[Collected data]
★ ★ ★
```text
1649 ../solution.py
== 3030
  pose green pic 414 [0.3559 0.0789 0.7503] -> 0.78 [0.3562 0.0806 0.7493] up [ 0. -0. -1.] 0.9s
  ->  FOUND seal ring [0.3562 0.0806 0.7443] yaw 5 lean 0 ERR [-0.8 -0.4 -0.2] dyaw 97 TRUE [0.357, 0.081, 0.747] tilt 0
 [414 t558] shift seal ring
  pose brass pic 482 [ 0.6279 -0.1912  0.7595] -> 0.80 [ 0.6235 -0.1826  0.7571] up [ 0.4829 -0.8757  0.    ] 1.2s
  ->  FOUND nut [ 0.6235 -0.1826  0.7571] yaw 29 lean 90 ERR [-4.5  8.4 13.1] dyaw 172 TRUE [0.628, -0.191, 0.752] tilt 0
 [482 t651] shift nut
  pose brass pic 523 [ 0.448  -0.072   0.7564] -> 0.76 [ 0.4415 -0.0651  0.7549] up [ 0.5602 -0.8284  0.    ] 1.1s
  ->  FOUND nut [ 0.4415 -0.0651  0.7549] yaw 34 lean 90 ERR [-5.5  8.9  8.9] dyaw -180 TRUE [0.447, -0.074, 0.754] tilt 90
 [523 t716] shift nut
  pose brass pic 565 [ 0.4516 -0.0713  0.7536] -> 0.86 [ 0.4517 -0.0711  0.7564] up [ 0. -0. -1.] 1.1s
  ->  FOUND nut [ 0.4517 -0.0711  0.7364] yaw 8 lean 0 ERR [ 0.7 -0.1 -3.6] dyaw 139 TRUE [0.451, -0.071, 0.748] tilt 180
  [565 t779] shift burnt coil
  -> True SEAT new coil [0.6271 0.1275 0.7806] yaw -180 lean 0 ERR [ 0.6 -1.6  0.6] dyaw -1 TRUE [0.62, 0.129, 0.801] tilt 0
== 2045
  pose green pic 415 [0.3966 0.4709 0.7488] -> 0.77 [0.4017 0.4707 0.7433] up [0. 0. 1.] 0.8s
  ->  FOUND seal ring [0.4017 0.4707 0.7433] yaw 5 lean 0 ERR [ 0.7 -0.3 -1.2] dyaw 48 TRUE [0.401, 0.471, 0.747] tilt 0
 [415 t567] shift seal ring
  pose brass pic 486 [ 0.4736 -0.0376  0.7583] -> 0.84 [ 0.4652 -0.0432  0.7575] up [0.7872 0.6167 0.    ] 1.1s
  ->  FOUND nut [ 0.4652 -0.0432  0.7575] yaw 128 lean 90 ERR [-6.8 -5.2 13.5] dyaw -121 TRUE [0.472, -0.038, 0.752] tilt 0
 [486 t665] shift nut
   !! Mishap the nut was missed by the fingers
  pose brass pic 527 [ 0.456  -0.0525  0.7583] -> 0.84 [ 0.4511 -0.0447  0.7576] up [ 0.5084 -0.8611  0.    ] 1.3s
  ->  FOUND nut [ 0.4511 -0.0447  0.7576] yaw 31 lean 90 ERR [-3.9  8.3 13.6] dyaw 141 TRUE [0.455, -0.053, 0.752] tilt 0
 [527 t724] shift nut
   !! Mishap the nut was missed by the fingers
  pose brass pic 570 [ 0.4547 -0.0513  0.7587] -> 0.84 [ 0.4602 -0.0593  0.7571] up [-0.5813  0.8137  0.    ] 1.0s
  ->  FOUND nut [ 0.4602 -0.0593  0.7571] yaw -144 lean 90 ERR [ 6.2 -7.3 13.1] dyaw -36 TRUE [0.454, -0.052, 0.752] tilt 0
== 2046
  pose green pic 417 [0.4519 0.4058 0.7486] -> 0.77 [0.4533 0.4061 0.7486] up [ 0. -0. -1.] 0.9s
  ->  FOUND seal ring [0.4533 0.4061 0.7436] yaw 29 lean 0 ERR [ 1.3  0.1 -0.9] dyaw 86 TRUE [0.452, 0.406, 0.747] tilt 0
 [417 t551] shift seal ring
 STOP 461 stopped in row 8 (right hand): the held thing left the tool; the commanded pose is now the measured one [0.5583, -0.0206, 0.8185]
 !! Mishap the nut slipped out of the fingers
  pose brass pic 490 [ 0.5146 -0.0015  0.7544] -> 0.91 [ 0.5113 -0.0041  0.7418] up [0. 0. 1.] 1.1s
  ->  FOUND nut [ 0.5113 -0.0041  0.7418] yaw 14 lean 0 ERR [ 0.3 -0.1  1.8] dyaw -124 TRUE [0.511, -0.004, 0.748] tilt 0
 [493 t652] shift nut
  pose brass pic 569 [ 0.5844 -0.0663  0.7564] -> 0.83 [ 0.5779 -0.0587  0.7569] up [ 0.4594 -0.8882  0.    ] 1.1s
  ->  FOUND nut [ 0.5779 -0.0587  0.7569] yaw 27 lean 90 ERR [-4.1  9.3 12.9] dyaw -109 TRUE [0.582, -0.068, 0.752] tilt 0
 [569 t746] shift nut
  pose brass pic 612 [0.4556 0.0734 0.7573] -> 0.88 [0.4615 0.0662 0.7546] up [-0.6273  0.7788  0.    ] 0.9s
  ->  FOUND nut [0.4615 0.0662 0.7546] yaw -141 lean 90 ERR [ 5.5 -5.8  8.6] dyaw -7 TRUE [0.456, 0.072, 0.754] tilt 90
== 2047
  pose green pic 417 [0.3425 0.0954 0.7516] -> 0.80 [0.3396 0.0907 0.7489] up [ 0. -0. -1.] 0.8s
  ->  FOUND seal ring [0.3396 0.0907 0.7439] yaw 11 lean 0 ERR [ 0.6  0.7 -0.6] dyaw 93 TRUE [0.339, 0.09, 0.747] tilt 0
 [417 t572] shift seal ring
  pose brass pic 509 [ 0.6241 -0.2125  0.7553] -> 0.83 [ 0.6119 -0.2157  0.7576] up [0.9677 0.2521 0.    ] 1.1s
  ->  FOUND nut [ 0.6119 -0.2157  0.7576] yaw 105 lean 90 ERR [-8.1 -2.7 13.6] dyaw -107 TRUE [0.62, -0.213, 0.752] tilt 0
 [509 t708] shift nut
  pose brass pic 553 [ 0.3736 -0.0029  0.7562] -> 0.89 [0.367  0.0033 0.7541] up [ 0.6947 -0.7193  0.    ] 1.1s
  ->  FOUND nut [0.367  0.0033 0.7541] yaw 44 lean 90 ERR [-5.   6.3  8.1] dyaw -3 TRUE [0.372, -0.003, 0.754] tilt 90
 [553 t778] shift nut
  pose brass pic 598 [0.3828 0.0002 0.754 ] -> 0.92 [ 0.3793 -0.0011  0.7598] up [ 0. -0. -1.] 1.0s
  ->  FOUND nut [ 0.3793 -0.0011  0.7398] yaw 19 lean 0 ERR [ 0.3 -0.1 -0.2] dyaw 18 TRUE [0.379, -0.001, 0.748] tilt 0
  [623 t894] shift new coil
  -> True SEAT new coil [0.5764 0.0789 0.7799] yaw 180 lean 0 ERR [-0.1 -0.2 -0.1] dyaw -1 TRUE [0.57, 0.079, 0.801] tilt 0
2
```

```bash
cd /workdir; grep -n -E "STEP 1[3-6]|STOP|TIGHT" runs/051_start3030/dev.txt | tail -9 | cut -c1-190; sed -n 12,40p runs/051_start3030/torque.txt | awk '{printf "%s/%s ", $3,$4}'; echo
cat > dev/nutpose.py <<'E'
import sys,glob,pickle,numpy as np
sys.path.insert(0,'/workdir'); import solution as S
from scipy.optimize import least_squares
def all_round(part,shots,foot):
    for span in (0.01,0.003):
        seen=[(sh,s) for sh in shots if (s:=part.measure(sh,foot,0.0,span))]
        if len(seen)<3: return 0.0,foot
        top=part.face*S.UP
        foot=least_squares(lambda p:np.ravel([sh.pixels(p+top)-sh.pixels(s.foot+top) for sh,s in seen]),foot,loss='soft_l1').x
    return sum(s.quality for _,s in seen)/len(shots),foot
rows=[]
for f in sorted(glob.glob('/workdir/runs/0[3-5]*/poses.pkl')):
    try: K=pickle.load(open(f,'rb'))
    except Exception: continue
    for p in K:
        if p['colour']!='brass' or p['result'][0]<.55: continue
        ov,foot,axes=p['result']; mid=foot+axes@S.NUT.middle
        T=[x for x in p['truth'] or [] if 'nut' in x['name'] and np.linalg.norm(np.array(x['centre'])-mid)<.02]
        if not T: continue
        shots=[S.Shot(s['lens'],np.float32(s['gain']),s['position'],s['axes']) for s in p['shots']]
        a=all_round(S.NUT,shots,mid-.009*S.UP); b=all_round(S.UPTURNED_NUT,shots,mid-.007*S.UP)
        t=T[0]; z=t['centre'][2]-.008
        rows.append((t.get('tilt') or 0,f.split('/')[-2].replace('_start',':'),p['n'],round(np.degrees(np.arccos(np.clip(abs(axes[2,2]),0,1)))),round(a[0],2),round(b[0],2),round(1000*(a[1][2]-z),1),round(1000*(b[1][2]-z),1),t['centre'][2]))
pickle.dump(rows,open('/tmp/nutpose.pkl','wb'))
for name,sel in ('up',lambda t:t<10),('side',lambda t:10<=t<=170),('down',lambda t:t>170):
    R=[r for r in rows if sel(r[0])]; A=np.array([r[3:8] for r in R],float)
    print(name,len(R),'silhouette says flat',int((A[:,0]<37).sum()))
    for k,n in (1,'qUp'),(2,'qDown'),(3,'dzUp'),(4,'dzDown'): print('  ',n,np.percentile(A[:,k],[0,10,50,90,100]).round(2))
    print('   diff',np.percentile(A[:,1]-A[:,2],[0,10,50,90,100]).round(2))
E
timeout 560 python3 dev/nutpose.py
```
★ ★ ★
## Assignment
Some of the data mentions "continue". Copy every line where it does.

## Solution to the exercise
    except Exception: continue
        if p['colour']!='brass' or p['result'][0]<.55: continue
        if not T: continue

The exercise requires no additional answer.